“L’arte è per noi di natura misteriosa e non si definisce. Confessiamo che la bellezza sfuggirà sempre ai nostri calcoli. Ed è bene che sia così”. Così scriveva Osvaldo Licini (1894 – 1958), tra le personalità più originali quanto inafferrabili del panorama artistico italiano della prima metà del XX secolo.

Oggi, a sessant’anni esatti da quando l’artista marchigiano vinse il Gran Premio per la pittura alla XXIX Biennale di Venezia e dalla sua prematura scomparsa, la Collezione Peggy Guggenheim di Venezia gli dedica un’attesissima retrospettiva, a cura di Luca Massimo Barbero, "Osvaldo Licini. Che un vento di follia totale mi sollevi", dal 22 settembre al 14 gennaio 2019.

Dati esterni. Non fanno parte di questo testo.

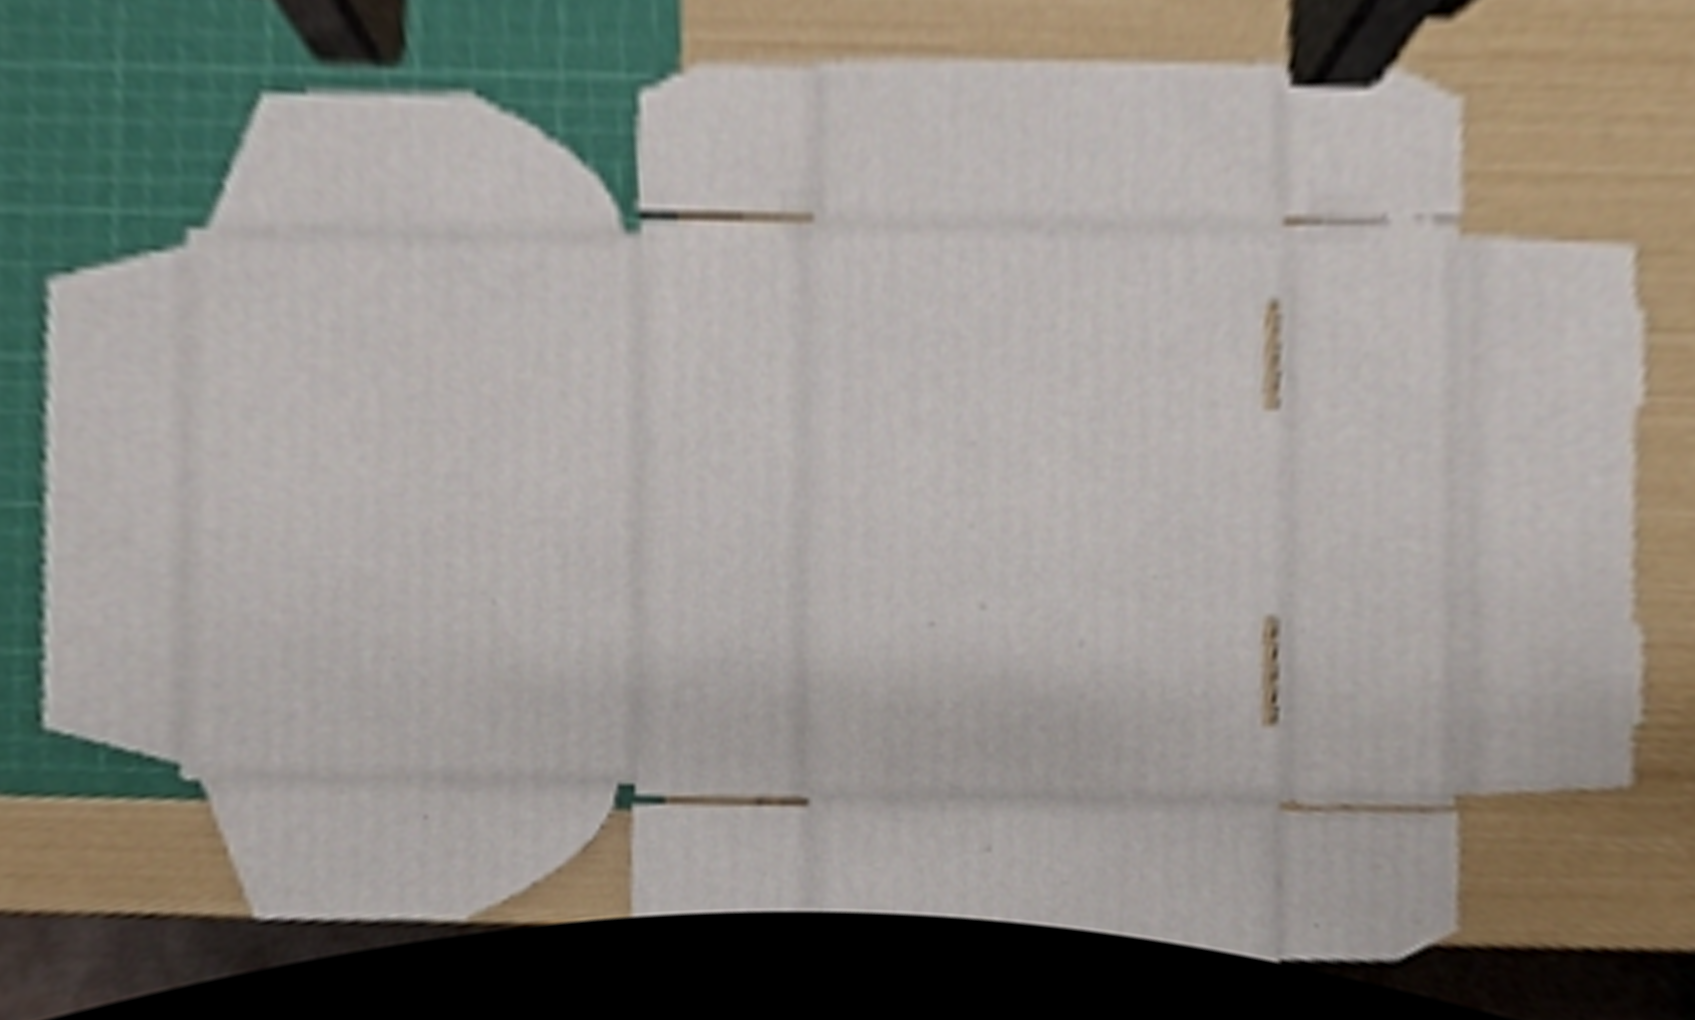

Osvaldo Licini, Angelo ribelle su fondo rosso scuro, 1946 - Galleria d’Arte Contemporanea Osvaldo Licini, Ascoli Piceno (foto Domenico Oddi) © Osvaldo Licini, by SIAE 2018
LA MOSTRA
Undici sale espositive, oltre cento opere, ripercorrono il dirompente quanto tormentato percorso artistico di questo autore, la cui carriera fu caratterizzata da momenti di crisi e cambiamenti stilistici apparentemente repentini. La mostra intende evidenziare la sostanziale coerenza di tale percorso: quelle che all’apparenza sembrano delle cesure si rivelano infatti tappe di un’esperienza singolare che risalta all’interno della storia dell’arte del Novecento per risultati di assoluto lirismo e poeticità.
L’esposizione si apre con le tele giovanili, quei paesaggi marchigiani da cui Licini non si staccò mai, soprattutto pittoricamente, tanto da farne il soggetto della sua prima fase figurativa degli anni ’20, a cui appartengono opere come Paesaggio con l’uomo (Montefalcone) del 1926 e Paesaggio marchigiano (Il trogolo) del 1928. E sono queste stesse vedute a fare da sfondo anche alla successiva transizione dal realismo all’astrattismo dei primi anni ‘30.

Si prosegue poi con la fase non figurativa degli anni ’30, anni dell’inevitabile coinvolgimento dell’artista nelle attività della Galleria "Il Milione" a Milano. Il linguaggio astratto di Licini è atipico, attento alla geometria, una geometria intrisa di lirismo, evidente in opere come Castello in aria del 1933-36, o Obelisco del 1932. È proprio in “bilico”, titolo e soggetto di varie opere di Licini degli anni ’30, tra i due poli di astrazione e figurazione che si giocano la sua carriera e i grandi capolavori della maturità dedicati ai temi dell’Olandese volante, dell’Amalassunta e dell’Angelo ribelle, tutti soggetti presenti nella mostra veneziana.

Osvaldo Licini - Ritmo, 1933. Collezione Museo d’Arte Contemporanea di Villa Croce, Genova © Osvaldo Licini, by SIAE 2018
Le opere più iconiche di Licini, presentate in gruppo alla Biennale di Venezia del 1950, sono quelle dedicate al soggetto di Amalassunta, secondo le parole dell’artista ‘la luna nostra bella, garantita d’argento per l’eternità, personificata in poche parole, amica di ogni cuore un poco stanco’.
Nelle opere realizzate dal finire degli anni ’40 in poi convergono tematiche, stilemi e il mai risolto rovello della pittura, che fanno emergere Licini come un grande protagonista del modernismo italiano e internazionale, confermato dal premio conferitogli pochi mesi prima della morte alla Biennale di Venezia del 1958.

Osvaldo Licini - Amalassunta con sigaretta, 1951 - Collezione Augusto e Francesca Giovanardi, foto Alvise Aspesi © Osvaldo Licini, by SIAE 2018
INFORMAZIONI
La mostra "Osvaldo Licini - Che un vento di follia totale mi sollevi" rimarrà aperta fino al 14 gennaio 2019. 
Tutti i giorni alle 15.30 il museo offre visite guidate gratuite alla mostra previo acquisto del biglietto d’ingresso.

Collezione Peggy Guggenheim, Palazzo Venier dei Leoni, Dorsoduro 701, Venezia
Orario: apertura 10-18 tutti i giorni; chiuso il martedì e il 25 dicembre. La biglietteria chiude alle ore 17.30.